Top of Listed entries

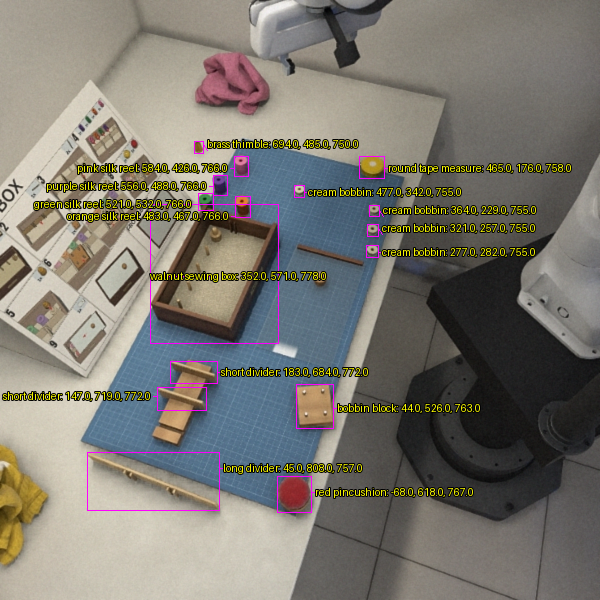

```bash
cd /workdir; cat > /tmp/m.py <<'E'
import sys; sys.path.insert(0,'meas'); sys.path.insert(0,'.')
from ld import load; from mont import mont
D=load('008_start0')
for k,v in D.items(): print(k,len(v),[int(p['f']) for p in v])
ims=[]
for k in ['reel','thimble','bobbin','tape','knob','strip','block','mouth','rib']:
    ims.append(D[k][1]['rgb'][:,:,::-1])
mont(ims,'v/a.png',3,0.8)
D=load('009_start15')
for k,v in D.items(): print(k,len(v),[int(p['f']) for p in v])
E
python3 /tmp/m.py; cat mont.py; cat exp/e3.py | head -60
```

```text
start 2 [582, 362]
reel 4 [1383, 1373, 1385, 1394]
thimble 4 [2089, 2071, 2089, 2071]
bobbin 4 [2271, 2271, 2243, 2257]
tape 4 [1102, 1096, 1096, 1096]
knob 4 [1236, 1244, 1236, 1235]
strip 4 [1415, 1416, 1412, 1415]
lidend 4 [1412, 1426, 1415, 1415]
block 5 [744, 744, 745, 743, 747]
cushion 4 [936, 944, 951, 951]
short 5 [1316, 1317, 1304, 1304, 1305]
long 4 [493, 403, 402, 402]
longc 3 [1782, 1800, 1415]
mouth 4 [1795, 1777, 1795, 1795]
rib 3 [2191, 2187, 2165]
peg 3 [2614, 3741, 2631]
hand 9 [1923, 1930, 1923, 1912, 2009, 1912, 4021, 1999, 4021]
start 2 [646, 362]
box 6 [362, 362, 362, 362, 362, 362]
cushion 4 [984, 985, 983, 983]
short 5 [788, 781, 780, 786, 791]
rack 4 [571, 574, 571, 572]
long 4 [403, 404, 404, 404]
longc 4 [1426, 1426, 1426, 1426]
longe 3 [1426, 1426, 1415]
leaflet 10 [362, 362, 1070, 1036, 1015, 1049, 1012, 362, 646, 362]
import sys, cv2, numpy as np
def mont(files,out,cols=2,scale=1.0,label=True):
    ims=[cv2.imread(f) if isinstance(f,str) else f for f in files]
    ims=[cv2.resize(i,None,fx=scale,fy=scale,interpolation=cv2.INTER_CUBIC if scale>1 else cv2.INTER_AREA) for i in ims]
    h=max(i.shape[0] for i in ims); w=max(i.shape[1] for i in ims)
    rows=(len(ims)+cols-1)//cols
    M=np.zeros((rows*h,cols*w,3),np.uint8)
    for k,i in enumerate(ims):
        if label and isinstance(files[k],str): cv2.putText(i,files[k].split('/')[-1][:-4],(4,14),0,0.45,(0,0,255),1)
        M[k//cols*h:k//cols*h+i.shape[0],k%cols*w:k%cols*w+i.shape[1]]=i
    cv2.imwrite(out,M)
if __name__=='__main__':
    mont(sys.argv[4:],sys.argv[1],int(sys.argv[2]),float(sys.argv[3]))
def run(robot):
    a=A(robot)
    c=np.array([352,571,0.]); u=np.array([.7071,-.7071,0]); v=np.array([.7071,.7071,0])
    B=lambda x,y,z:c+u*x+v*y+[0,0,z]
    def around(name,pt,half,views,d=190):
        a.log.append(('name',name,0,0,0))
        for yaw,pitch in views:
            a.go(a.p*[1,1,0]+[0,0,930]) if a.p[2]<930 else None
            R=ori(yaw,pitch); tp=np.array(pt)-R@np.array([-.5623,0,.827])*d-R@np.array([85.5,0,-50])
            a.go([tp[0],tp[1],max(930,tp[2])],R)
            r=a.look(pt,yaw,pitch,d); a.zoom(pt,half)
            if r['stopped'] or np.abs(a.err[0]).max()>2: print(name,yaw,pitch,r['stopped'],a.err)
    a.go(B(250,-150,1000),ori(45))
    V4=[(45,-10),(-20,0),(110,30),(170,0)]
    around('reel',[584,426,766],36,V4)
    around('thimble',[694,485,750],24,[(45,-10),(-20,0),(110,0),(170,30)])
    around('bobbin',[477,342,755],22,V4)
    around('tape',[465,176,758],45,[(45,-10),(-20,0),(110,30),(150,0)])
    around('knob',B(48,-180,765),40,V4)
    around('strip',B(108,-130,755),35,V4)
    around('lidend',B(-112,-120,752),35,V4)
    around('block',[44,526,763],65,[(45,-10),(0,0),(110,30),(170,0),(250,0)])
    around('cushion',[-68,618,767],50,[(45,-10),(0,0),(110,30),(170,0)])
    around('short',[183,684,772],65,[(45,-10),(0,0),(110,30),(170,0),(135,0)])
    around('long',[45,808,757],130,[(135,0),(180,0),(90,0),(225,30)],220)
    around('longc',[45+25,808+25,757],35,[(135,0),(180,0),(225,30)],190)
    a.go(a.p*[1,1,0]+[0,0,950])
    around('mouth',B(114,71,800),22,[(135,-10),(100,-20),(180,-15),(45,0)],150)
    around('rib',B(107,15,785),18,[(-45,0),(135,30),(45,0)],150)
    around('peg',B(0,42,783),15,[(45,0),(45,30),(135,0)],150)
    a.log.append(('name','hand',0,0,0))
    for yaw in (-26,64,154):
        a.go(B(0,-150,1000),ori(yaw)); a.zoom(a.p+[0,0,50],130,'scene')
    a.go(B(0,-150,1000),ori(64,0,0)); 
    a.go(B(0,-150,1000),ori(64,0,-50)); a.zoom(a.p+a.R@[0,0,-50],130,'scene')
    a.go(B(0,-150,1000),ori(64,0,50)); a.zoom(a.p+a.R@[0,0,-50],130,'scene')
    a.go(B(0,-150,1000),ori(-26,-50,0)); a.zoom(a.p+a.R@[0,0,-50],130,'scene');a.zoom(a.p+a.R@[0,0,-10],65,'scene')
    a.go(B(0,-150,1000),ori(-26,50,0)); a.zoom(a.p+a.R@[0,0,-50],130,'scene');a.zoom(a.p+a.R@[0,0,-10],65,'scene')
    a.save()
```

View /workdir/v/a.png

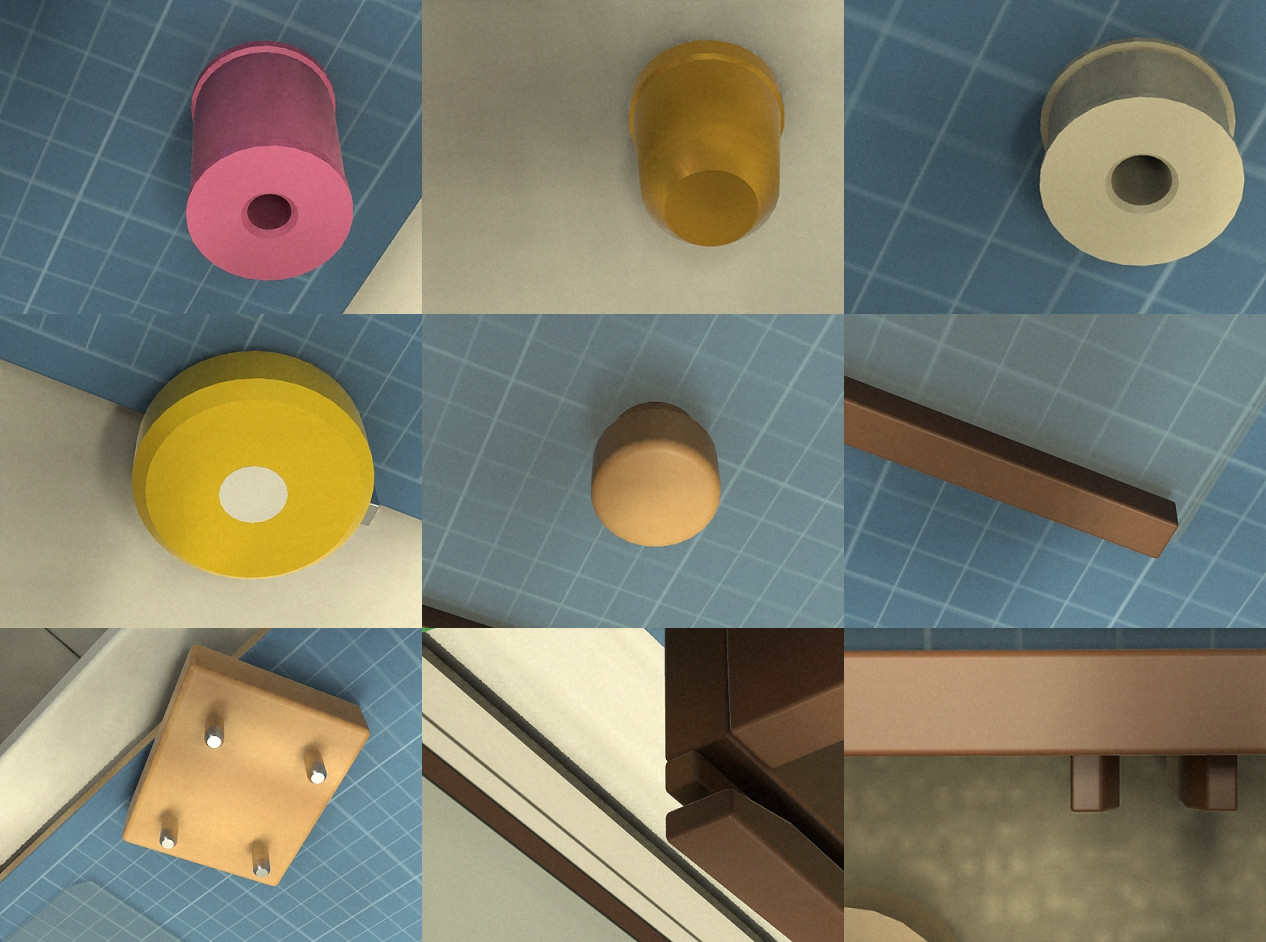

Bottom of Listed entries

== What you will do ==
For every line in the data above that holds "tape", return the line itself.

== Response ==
for k in ['reel','thimble','bobbin','tape','knob','strip','block','mouth','rib']:
tape 4 [1102, 1096, 1096, 1096]
    around('tape',[465,176,758],45,[(45,-10),(-20,0),(110,30),(150,0)])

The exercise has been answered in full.